The Original Poster handled the situation with incredible grace. She politely informed Roy that she was not comfortable with him grilling pineapple on the shared community grill. They were planning to use that exact grill every single day for the rest of the vacation. Being in the middle of nowhere with a severe allergy is terrifying, and severe hives on a relaxing vacation sounds absolutely miserable. Cross contamination is a massive, life threatening deal.
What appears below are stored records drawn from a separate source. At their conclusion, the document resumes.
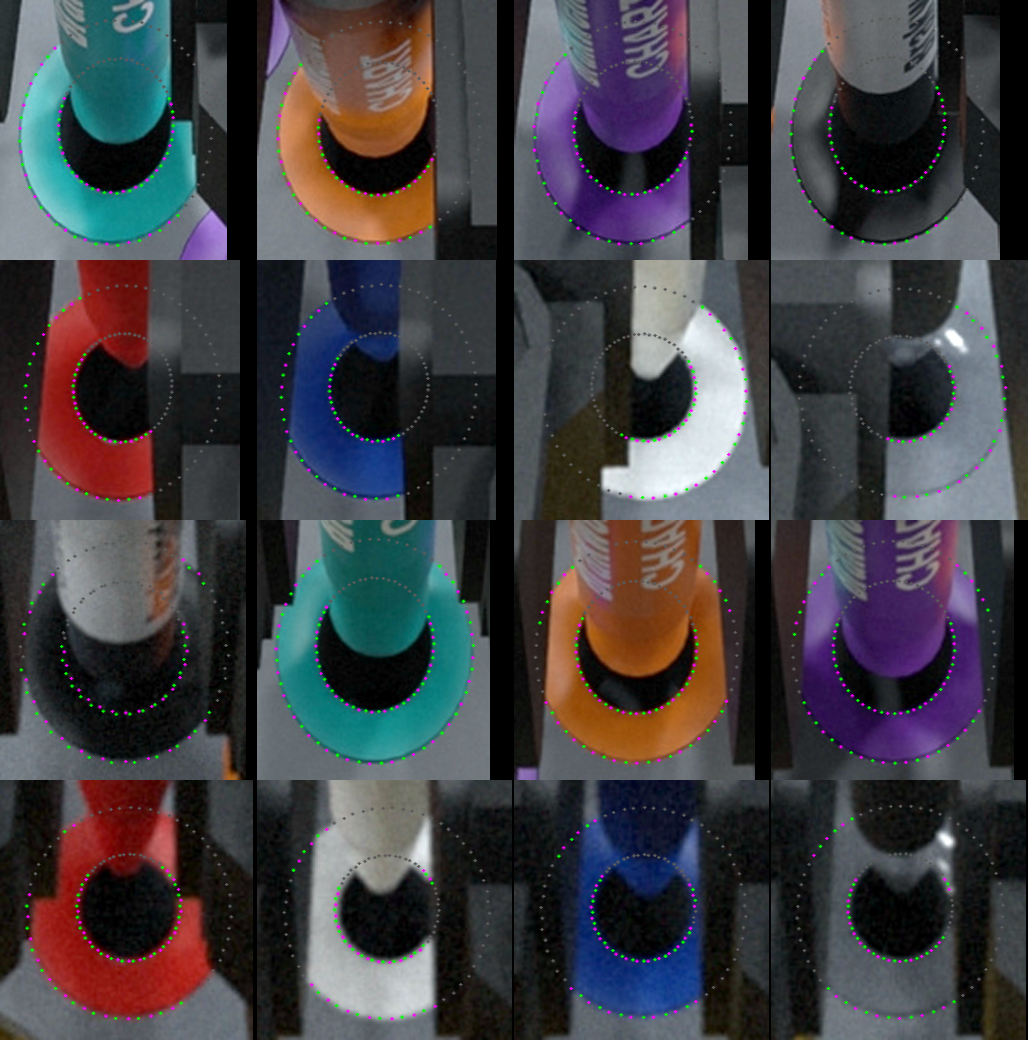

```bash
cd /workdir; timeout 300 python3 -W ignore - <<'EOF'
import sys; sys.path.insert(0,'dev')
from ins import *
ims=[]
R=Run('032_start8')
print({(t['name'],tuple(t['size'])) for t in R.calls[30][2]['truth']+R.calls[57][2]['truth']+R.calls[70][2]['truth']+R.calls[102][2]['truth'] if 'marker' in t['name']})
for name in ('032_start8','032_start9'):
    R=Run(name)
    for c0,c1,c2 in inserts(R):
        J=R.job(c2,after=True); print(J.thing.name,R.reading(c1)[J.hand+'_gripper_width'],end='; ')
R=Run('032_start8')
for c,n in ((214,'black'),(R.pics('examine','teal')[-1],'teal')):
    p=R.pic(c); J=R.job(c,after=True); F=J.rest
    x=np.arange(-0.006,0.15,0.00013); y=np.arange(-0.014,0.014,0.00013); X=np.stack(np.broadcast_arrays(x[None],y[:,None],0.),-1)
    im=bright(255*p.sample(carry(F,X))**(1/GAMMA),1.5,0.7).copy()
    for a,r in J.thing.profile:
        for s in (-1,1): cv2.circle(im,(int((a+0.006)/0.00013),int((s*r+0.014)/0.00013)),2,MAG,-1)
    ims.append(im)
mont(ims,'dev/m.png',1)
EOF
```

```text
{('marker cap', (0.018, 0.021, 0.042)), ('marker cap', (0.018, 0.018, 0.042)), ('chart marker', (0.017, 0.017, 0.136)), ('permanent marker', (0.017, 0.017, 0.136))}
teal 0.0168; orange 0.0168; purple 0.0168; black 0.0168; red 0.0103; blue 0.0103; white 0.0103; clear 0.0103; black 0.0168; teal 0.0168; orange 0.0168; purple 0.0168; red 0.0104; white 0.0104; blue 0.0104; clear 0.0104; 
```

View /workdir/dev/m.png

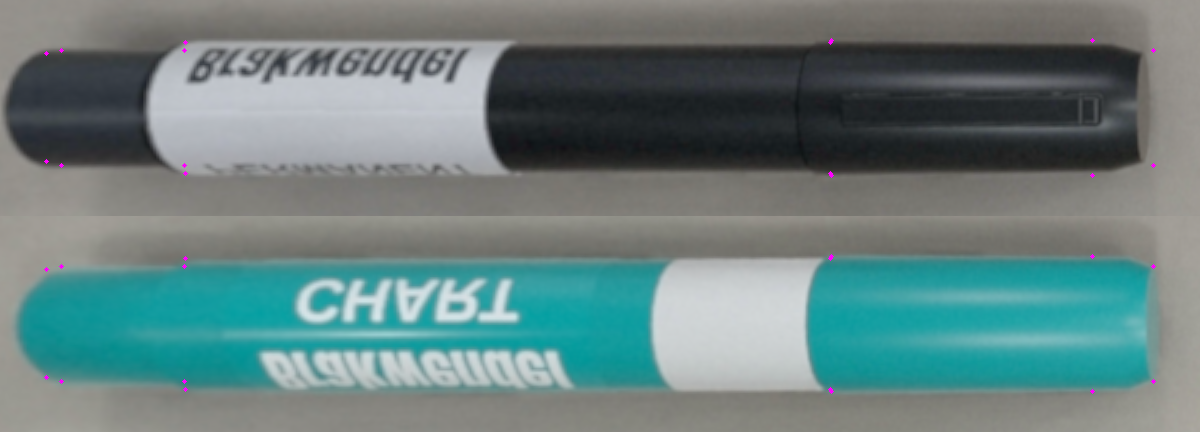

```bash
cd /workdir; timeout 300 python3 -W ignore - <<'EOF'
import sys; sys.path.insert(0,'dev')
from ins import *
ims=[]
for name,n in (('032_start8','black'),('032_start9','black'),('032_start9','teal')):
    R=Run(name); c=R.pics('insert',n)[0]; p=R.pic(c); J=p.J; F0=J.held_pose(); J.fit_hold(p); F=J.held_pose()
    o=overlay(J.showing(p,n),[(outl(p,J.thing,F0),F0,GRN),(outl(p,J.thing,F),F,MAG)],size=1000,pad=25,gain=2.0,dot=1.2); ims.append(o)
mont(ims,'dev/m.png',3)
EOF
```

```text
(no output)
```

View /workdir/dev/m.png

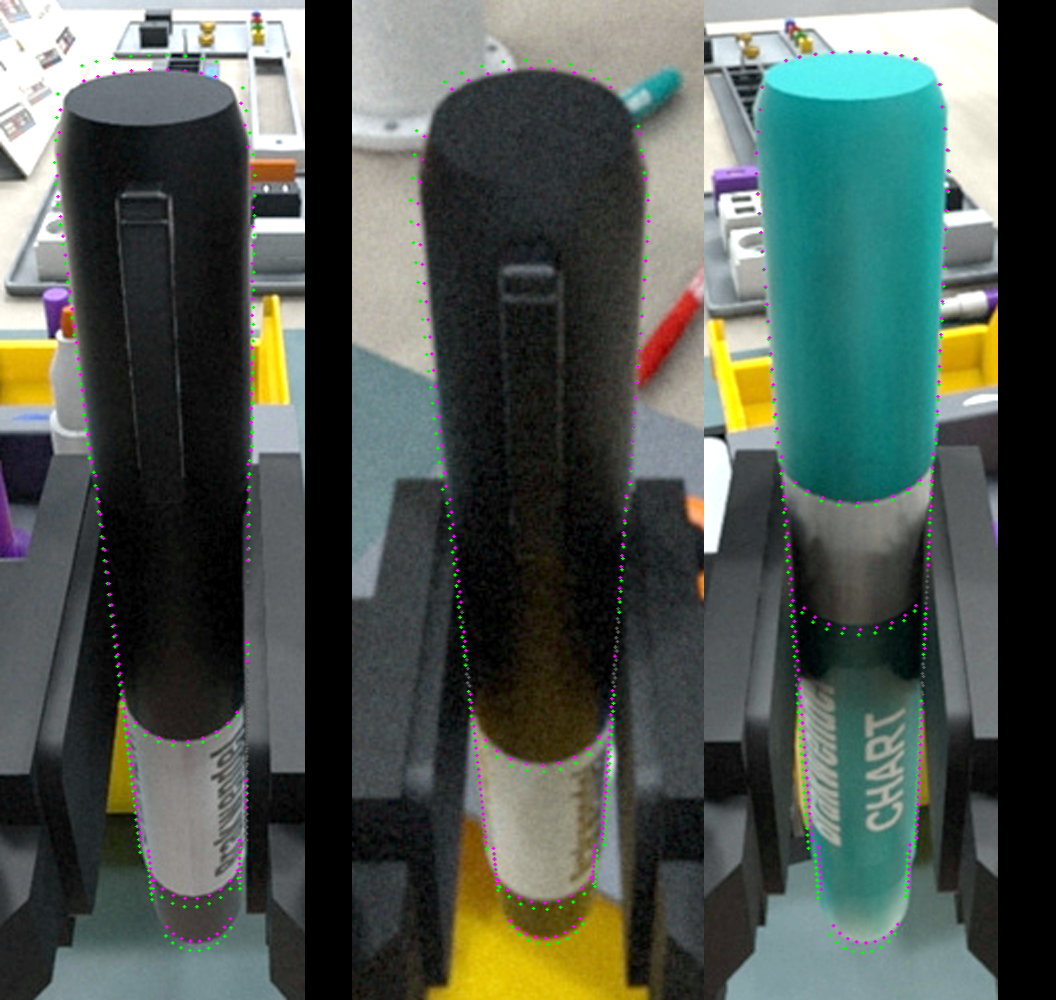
Instead of apologizing and throwing the fruit in the garbage, Roy actually told her not to worry about it. He confidently claimed he would just cook her plain burger first and then clean the grill after he finished with his pineapple. You do not just wipe down a grill with a wire brush and magically erase a severe allergen. Thankfully, the husband and the rest of the friends immediately stepped in. They firmly told Roy no and reminded him of the strict group chat rule he deliberately ignored.

Refusing to accept defeat, Roy pivoted to an even more unhinged solution. He shamelessly asked if he could use the Original Poster’s personal Ninja Foodi appliance to air fry the fruit instead. He literally wanted to contaminate her own personal cooking equipment with the one thing she is severely allergic to. The husband immediately shut that down with an absolute no. Roy pulled his classic catchphrase again, telling them not to worry because he would clean it.
Another friend named Cam tried to keep the peace by offering a compromise. He suggested Roy just grill the pineapple over the open fire pit. The Original Poster agreed this was perfectly safe since she was not planning on eating any s’mores. But Roy immediately started complaining. He whined that he did not want to stand over the fire and accused the Original Poster of completely ruining his entire vision for dinner.
Roy eventually gave up and made the burgers without the controversial fruit. Being a gracious guest, the Original Poster made sure to compliment the meal and tell him the burgers were incredibly tasty. True to his professional victim nature, Roy just sulked and muttered that they would have been better with the grilled pineapple.
To make the entire situation even more infuriating, Roy pulled off the ultimate lazy guy maneuver. He somehow manipulated all the other guys in the cabin into helping him prep, cook, and clean up his entire assigned meal. Naturally, when the other friends cooked their meals later in the week, Roy was nowhere to be found.
The Original Poster went online to ask if she was the a**hole for ruining dinner, and the internet aggressively took her side. You do not bring an allergen to a shared house and then throw a temper tantrum when people refuse to let you contaminate the kitchen. Roy needs to grow up, learn how to read a group chat, and stop treating his friends’ medical conditions like a personal inconvenience. The only thing ruined on this trip was Roy’s massive ego.